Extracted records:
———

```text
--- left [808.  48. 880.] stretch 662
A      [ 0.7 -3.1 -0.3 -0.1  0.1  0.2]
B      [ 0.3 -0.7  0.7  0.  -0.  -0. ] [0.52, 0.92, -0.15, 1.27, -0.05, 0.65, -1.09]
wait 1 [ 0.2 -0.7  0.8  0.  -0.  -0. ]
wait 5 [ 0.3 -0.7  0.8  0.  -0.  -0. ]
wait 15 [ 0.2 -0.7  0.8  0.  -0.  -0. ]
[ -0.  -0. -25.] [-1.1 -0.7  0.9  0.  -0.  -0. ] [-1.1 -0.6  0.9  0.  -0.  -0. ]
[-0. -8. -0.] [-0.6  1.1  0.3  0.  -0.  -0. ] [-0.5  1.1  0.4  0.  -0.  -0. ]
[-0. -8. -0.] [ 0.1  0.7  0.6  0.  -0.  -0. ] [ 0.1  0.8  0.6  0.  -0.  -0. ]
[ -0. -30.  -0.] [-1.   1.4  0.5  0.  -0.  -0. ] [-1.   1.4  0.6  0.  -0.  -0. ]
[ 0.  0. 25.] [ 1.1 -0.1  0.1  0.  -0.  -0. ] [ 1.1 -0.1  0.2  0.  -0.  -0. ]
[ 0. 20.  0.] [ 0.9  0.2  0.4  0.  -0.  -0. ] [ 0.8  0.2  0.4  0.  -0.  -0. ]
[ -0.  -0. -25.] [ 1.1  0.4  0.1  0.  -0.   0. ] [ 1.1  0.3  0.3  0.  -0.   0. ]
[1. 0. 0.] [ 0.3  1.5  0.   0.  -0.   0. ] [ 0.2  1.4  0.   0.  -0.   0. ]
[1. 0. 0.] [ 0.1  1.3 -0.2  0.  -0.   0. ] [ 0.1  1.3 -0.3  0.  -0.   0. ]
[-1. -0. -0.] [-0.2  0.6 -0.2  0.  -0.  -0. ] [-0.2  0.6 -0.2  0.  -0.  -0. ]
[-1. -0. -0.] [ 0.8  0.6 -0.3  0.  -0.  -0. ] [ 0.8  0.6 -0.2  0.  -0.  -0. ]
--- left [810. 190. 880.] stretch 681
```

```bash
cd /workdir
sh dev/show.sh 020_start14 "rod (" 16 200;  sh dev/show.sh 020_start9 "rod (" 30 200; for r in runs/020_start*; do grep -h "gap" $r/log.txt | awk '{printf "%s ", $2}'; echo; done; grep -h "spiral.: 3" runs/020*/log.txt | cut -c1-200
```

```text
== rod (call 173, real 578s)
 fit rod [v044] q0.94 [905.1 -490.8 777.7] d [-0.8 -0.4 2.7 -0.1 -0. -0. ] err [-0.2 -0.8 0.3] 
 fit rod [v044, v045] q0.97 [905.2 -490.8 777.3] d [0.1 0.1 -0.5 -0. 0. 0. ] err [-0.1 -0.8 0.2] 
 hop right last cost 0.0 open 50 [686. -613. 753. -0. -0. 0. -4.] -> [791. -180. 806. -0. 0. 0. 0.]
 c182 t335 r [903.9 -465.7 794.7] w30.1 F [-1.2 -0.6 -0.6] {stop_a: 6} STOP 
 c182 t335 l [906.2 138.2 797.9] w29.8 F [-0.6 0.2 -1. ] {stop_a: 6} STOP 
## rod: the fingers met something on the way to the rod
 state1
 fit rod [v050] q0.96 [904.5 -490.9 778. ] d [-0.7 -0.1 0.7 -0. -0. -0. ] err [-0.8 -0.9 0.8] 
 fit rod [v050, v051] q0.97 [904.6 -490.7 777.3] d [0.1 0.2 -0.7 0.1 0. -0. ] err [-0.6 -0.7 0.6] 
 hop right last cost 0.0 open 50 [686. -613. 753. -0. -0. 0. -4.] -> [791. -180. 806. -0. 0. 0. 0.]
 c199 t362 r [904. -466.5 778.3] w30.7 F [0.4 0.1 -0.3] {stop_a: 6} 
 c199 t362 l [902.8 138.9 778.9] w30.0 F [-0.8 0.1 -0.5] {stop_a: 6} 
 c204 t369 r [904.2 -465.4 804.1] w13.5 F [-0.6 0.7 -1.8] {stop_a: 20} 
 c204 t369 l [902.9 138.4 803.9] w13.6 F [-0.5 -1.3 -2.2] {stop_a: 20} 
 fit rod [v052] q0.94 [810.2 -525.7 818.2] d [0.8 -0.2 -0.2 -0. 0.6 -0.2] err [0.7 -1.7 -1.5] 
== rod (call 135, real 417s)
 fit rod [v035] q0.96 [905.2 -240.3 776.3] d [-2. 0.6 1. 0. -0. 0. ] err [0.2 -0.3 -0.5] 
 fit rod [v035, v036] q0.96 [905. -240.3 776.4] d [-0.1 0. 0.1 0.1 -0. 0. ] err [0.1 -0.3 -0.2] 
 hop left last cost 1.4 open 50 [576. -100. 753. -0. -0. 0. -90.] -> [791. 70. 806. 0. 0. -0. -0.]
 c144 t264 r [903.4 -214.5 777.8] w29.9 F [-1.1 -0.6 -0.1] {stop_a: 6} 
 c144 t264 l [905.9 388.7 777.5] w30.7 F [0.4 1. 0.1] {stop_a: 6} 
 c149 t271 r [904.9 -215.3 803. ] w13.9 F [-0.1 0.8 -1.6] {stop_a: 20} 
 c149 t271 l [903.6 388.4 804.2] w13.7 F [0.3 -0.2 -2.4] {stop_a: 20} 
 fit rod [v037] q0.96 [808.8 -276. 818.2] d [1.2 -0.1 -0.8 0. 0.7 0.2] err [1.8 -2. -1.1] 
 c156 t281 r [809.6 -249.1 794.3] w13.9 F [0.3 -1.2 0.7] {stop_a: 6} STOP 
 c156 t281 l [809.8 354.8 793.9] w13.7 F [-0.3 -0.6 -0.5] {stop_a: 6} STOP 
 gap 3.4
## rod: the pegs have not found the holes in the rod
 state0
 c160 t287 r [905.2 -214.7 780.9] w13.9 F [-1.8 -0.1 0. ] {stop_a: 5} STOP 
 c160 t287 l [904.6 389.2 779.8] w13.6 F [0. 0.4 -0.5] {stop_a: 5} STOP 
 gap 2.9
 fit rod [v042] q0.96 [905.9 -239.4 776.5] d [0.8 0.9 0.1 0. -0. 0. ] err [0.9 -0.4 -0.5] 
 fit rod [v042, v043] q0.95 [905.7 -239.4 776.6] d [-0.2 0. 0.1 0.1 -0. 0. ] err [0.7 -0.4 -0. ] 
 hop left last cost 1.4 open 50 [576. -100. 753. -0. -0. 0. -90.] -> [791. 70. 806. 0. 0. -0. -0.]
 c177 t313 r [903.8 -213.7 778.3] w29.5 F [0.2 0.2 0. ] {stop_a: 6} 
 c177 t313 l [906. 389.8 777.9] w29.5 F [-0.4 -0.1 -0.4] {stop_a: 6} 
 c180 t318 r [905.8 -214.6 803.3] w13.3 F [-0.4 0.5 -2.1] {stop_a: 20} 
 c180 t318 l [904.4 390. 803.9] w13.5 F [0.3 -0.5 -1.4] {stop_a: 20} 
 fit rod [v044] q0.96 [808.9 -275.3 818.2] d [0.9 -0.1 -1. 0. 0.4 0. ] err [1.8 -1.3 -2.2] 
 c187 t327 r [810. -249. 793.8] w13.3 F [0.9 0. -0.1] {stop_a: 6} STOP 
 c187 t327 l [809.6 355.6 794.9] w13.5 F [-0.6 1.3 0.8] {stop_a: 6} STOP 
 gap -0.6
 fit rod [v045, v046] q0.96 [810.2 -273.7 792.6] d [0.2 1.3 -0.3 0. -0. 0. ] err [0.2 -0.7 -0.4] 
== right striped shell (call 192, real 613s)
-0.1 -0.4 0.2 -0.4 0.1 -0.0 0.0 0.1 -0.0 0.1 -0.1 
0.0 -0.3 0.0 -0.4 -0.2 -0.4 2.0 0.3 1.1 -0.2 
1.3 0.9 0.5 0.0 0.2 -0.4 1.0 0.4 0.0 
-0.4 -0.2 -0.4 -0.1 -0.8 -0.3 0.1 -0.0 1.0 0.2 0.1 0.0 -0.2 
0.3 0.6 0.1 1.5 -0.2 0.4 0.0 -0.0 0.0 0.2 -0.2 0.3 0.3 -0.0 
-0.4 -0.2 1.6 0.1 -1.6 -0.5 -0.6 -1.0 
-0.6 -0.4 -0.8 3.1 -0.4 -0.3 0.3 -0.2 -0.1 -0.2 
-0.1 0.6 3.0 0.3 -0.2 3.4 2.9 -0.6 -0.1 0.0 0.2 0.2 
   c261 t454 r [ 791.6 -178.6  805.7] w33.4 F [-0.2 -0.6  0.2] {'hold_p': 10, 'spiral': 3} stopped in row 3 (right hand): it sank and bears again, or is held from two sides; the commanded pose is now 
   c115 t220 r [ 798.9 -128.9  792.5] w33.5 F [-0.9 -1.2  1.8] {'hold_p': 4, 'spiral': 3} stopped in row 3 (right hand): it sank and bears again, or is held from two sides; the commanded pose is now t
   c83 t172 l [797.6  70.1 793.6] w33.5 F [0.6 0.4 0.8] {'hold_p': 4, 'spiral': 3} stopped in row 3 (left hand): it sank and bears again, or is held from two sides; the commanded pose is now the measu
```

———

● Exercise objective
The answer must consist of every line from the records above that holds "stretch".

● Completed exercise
--- left [808.  48. 880.] stretch 662
--- left [810. 190. 880.] stretch 681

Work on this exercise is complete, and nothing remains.